Cheddington駅から歩いてMentMoreTowesへ
以前は路線バスが走っていたようなんですが、現在は廃線しているようで、MentMoreTowerへ行くには徒歩かタクシーくらいしか手段がありません。
地図で見ると直線上はそんなに遠くは見えないんですが、周辺は広大な農場になっているので人が通行できるルートを使うと遠回りになるため、歩いて40分はかかります。
人間が歩く想定がないのか車道しか通っていませんが、道路の両脇は林のようになっていて何も見えません。ただ、しばらく歩いていくと開けた場所が現れました。

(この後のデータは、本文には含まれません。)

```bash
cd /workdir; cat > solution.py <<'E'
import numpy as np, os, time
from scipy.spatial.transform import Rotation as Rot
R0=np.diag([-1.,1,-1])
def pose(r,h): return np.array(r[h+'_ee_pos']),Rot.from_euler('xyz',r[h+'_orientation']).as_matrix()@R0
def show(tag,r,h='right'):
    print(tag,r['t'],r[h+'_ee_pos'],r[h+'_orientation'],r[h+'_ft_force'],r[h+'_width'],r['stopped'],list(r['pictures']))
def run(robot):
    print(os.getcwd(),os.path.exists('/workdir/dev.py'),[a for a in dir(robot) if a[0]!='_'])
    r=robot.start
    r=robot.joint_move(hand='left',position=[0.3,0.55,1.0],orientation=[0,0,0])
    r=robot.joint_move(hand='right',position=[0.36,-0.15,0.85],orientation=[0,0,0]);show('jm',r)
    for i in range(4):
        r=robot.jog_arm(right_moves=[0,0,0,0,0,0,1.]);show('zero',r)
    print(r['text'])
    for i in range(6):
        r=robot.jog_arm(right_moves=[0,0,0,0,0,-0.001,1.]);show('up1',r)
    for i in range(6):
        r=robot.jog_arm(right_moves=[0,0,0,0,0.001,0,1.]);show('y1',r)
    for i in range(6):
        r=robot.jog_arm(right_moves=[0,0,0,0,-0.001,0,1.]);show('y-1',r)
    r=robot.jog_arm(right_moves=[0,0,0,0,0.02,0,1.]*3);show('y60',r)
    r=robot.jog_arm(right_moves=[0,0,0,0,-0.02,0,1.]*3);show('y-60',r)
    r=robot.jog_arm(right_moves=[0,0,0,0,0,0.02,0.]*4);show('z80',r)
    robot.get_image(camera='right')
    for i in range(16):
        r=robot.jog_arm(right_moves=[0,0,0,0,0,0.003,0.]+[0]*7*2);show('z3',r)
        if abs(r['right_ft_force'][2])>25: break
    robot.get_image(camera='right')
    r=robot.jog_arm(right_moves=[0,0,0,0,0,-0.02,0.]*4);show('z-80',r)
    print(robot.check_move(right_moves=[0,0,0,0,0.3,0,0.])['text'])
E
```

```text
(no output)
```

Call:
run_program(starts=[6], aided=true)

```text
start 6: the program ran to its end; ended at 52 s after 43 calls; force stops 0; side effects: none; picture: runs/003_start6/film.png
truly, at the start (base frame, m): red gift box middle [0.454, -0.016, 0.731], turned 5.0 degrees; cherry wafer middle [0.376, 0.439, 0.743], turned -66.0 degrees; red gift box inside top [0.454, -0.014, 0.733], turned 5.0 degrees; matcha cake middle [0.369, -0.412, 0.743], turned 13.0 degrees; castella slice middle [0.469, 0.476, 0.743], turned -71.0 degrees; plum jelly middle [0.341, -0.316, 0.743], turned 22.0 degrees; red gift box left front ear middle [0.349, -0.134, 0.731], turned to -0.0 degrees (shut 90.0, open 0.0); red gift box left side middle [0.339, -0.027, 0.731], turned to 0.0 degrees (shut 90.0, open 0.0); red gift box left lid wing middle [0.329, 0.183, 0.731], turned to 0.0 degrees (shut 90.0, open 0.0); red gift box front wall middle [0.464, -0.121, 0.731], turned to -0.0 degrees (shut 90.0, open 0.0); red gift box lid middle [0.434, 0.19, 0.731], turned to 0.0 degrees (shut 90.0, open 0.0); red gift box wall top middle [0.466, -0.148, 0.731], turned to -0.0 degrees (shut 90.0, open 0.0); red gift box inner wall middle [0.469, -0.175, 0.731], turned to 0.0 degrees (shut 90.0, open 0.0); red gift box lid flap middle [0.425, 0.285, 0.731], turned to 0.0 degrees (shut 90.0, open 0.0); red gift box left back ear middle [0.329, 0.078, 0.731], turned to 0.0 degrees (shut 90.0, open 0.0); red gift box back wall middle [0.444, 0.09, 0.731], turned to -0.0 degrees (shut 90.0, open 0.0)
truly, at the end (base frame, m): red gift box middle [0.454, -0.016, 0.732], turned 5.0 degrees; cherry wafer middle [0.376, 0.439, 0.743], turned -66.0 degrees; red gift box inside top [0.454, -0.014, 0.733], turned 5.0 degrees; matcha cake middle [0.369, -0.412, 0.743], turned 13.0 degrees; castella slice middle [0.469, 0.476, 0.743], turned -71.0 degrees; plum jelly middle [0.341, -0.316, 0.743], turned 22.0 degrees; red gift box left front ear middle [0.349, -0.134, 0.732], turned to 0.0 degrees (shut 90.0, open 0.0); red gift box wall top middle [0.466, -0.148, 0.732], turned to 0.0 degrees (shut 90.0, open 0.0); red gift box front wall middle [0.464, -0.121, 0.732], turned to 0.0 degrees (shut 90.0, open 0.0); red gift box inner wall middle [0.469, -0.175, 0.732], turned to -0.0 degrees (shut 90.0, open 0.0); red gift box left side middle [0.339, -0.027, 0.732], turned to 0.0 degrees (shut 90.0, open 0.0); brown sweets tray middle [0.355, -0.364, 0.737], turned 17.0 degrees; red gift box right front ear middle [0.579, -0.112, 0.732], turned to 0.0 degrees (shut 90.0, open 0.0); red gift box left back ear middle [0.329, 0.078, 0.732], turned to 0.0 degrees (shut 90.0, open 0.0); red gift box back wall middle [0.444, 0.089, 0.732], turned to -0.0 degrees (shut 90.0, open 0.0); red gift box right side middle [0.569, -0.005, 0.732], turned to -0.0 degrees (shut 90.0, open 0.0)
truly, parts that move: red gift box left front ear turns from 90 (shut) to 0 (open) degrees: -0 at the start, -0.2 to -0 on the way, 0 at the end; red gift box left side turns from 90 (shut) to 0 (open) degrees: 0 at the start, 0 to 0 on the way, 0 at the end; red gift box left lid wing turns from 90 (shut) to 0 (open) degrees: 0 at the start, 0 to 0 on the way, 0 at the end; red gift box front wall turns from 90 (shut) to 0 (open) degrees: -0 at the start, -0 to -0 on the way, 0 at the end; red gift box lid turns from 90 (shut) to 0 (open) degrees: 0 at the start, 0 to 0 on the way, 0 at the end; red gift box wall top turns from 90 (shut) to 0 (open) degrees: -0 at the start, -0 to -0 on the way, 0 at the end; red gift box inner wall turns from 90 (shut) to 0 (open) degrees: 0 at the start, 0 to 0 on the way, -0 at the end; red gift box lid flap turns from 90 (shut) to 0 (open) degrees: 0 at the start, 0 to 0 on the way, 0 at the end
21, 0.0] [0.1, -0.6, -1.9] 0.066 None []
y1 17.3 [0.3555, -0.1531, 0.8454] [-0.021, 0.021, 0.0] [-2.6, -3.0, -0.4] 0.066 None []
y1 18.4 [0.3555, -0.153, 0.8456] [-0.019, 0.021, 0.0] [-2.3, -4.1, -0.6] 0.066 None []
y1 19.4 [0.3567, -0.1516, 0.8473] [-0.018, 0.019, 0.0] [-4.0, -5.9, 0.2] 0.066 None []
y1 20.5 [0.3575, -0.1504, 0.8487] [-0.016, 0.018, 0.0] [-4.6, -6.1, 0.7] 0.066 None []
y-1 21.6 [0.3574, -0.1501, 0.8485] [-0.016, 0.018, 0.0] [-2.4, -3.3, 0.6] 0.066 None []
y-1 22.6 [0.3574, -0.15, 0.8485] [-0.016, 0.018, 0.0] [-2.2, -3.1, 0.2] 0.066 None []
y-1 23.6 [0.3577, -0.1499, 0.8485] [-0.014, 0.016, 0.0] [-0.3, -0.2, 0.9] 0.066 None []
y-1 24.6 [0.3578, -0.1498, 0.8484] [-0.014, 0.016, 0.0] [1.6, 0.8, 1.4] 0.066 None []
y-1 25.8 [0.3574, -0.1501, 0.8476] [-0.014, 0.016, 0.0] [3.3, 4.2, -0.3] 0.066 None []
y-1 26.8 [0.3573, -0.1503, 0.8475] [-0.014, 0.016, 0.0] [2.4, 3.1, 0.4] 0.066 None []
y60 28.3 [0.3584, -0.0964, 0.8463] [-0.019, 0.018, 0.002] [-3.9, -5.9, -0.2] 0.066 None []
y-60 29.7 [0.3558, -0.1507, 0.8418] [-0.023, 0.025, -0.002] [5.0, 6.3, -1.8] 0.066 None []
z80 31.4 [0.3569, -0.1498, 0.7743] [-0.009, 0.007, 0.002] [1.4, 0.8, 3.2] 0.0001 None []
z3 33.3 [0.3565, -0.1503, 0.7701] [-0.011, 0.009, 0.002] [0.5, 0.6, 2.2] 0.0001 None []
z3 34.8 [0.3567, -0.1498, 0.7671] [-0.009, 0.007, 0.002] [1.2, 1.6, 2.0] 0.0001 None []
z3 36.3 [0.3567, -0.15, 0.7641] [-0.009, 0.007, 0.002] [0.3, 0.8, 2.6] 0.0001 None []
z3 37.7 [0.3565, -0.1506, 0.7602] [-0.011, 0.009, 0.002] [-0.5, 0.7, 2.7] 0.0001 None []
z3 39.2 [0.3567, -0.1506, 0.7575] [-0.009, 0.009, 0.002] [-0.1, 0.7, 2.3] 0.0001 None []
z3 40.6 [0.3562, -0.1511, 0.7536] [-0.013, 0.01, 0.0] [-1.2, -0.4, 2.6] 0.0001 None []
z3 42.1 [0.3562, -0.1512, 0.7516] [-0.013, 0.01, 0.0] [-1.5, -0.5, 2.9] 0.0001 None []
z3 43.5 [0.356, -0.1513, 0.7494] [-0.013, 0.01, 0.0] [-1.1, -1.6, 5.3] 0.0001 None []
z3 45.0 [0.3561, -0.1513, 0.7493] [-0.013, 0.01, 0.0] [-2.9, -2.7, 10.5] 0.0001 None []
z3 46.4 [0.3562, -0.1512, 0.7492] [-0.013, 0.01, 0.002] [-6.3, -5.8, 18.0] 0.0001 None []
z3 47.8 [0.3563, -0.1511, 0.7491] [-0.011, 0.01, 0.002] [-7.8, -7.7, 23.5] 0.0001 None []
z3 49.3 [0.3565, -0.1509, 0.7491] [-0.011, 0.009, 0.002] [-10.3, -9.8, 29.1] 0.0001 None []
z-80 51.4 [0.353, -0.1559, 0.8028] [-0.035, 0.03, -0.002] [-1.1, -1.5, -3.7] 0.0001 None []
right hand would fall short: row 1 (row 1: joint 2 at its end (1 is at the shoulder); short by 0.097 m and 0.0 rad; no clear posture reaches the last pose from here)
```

そこから遠目にMentMoreTowersの建物が。
CALLINGのMVを見て以来、ずっと自分の目で見たいと願ってきた場所です。頭の中で「CALLING」のイントロギターが鳴り響くのを感じます。
(手前に見えているのは羊です。メントモアタワーズの前が開けた草原になっていて、そこにたくさんの羊が放牧されていました。)
さらにそのまま道なりに歩いていくと、あたりは森に囲まれて建物は見えなくなりました。ところどころに屋敷に続く道が伸びているのですが、どこも巨大な門によって厳重に封鎖されていました。
門には「M」のエンブレムが刻まれているので、この先に屋敷があるのでしょう。
一番近い場所では「TheSTAG」という名前のパブが営業していて、公開されていた当時は多くの観光客が訪れていたのでしょうか?ZIKILLの面々もここで飲んだりしたのかな?
屋敷の裏手側には小さな教会と墓地がありましたがここも封鎖されていたので、これ以上屋敷に近づくことはできそうもありません。
わざわざイギリスまで来て法を犯すようなバカな真似はしたくないので、今回はこれで我慢。遠目からでも長年夢見てきたMentMoreTowersの建物が見られただけでも感動です。